I looked over at Claire after Esther’s monologue, and she had vanished into herself, ghosted out with her long stare. Her hand covered her mouth, seemed to want to disappear inside it. In her eyes I saw nothing. They had gone to glaze.

There’s our answer, I thought.

Welcome to the relapse, I wanted to say, but Claire lurched from her chair, mumbling, “Excuse me,” and Esther and I looked away from each other as we heard confirmation from the bathroom, the sound of someone we loved trying mightily to breathe.

I produced some elementary noise interference with my utensils on the plate, but my food, some kind of porridgy loaf that was supposed to be a risotto, oozing over my plate like the inner mush of an animal, was bringing up my own small swell of nausea.

I cleaved into it, breaking its gluey shell, and a thread of steam released over my face.

Esther broke the silence first, her mother heaving in the background. “Wow,” she said. “Glad to hear you guys are on the mend. I was beginning to worry.”

“Well, we wouldn’t want that,” I said, and I pushed back from the table.

In the closet I grabbed a towel and went in to help Claire. I dampened the towel in the sink, knelt behind her at the toilet, held back her hair, which felt dry and breakable in my hands, and I brought my body down softly against her, feeling each of her shaking spasms deep inside me.

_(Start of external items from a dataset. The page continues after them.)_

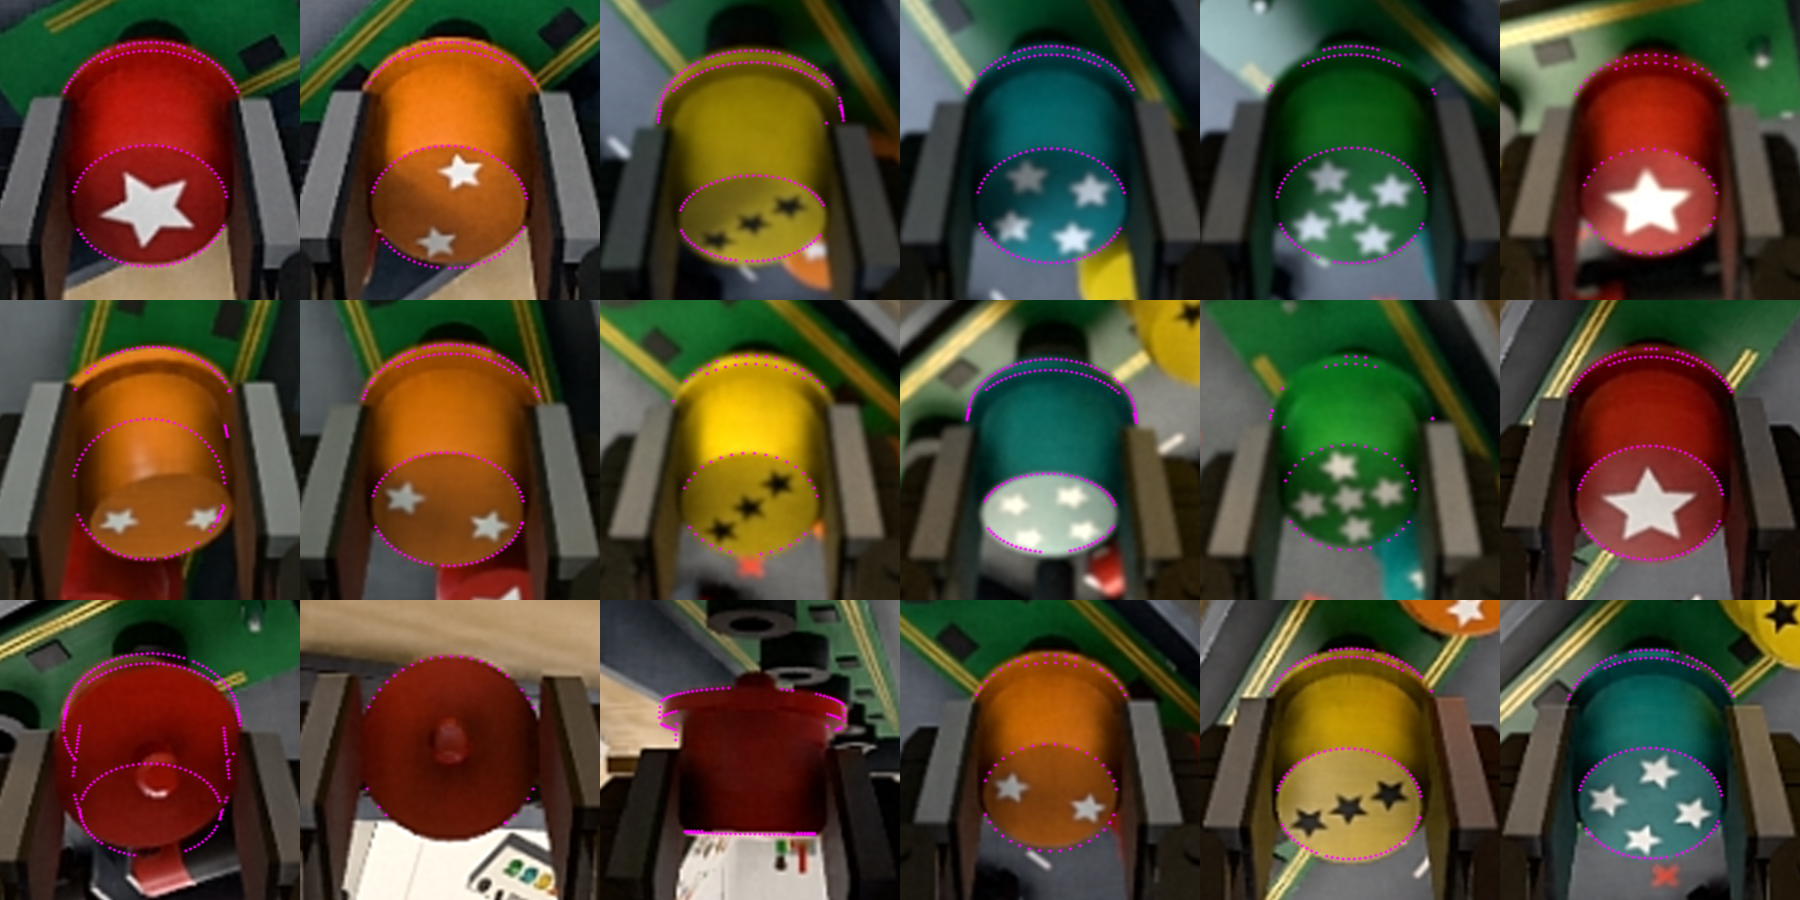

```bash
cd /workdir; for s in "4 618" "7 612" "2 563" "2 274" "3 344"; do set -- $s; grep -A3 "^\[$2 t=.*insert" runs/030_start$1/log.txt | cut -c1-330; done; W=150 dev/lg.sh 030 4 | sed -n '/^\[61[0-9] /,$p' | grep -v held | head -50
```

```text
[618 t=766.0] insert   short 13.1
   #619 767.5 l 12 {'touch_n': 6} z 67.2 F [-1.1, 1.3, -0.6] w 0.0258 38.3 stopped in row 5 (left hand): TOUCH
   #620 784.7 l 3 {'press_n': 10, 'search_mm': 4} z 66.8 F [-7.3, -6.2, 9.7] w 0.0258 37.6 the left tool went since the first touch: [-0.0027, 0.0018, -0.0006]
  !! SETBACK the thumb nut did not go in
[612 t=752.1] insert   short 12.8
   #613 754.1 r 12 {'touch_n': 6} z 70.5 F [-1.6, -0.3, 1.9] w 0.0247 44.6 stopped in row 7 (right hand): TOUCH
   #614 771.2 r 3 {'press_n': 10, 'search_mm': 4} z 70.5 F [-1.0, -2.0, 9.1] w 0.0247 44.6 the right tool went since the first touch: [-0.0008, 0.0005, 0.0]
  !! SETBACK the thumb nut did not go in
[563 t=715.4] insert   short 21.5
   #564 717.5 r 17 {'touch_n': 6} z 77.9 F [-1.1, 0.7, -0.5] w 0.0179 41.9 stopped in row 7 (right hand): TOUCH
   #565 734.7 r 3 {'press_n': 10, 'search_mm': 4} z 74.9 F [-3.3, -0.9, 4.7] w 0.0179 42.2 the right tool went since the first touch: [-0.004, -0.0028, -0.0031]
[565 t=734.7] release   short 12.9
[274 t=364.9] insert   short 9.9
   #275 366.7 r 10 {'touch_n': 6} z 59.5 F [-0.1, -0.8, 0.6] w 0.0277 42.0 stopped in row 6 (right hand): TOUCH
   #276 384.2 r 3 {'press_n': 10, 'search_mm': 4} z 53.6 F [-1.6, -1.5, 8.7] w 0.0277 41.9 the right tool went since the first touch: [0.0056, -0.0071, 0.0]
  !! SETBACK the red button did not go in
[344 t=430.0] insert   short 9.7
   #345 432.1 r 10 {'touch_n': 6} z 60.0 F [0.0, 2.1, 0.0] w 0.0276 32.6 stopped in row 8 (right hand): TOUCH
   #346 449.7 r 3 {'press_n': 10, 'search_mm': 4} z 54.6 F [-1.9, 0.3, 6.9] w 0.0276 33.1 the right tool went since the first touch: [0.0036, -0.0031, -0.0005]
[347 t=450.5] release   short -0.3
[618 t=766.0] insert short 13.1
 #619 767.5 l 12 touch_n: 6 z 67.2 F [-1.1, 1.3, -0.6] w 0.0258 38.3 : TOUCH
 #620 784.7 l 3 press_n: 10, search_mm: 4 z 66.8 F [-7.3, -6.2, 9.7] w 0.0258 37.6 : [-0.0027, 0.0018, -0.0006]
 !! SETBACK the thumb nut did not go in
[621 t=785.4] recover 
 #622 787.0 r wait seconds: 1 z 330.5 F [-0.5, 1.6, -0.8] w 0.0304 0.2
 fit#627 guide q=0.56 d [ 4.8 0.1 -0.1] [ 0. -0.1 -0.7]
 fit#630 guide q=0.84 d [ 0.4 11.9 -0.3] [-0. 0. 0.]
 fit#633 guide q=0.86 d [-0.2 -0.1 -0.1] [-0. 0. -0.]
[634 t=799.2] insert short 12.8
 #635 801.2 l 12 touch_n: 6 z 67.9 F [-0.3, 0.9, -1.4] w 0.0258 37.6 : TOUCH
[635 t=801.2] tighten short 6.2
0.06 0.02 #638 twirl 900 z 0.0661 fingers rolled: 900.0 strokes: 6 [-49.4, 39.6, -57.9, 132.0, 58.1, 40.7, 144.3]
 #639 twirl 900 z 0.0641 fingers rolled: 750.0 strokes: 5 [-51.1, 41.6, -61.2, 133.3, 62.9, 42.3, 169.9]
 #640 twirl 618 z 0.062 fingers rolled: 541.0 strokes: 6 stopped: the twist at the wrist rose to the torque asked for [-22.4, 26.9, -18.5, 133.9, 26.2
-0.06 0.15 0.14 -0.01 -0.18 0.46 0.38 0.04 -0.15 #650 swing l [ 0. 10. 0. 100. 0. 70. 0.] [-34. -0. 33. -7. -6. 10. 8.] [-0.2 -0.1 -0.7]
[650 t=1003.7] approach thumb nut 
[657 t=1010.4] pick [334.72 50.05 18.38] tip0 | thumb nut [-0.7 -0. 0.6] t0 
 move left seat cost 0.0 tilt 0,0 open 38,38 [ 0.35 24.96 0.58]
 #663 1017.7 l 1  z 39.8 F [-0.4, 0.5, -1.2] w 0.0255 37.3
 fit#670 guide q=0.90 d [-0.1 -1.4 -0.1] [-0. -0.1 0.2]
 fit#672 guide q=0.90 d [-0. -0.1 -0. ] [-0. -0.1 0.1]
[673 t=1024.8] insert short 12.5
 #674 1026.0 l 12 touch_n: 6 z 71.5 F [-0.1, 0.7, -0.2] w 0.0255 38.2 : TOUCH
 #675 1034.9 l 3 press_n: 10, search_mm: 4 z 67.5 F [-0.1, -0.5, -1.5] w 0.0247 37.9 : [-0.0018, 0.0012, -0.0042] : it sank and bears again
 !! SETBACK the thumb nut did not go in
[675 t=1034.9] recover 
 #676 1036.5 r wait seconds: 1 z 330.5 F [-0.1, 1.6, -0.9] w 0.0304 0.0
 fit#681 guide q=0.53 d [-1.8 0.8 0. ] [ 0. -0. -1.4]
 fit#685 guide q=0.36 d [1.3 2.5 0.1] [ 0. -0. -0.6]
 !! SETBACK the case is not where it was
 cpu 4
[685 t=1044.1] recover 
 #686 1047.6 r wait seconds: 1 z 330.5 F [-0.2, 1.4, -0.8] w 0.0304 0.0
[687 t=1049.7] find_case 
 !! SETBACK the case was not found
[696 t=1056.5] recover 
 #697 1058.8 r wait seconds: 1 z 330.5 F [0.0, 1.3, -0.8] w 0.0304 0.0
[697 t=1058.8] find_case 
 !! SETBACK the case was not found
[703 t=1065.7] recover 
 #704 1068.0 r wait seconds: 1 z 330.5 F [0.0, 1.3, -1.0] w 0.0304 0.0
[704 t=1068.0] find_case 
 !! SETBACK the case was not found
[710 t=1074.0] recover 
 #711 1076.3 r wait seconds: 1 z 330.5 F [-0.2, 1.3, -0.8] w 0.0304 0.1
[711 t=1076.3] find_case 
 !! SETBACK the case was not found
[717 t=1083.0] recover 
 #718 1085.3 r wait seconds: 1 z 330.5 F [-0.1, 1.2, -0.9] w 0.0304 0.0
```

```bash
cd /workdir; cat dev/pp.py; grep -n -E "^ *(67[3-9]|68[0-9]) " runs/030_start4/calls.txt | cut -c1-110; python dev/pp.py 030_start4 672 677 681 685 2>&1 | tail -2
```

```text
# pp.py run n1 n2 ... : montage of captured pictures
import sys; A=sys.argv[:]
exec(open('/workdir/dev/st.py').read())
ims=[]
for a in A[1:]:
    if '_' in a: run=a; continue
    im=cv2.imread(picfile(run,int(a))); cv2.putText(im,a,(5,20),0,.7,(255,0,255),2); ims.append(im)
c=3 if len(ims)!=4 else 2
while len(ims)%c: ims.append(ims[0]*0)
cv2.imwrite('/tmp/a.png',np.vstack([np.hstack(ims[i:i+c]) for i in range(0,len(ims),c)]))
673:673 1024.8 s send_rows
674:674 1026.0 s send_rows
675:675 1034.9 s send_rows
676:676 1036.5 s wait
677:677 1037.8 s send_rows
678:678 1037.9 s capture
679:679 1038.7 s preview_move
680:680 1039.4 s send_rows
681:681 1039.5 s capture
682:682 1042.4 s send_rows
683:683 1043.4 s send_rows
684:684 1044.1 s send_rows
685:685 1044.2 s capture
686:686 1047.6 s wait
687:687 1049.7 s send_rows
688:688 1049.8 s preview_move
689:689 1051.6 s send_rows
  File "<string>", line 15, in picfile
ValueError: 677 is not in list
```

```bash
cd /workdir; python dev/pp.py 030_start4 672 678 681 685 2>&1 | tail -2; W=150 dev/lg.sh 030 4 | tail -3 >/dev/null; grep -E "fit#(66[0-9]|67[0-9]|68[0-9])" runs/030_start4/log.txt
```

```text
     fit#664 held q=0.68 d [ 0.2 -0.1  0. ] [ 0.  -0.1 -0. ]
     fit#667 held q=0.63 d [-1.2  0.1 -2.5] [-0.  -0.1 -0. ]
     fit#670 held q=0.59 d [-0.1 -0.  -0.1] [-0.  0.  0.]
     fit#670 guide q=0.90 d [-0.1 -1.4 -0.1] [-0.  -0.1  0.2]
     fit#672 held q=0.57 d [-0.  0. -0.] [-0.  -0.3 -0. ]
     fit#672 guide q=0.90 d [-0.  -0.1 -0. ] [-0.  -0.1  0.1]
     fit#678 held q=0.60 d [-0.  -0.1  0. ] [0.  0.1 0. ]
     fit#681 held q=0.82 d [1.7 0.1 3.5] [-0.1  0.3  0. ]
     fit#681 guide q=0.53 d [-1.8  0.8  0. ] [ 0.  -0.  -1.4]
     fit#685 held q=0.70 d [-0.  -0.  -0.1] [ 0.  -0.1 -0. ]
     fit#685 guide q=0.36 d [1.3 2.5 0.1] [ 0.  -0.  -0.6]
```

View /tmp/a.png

When Esther approached the bathroom I pushed the door closed, and Claire and I stayed in there until her footsteps retreated.

Even then we waited, catching our breath, which didn’t come back so well. For what felt like hours we sat together on the bathroom floor with the faucet in full thunder, until outside the streetlights sizzled out and we could be sure that Esther had finally gone to her room for the night and closed the door. Only then was it safe to come out.

8

At noon each Thursday, before the illness began to deter our worship, Claire and I collected religious transmissions from the utility hut on the county’s northern back acre.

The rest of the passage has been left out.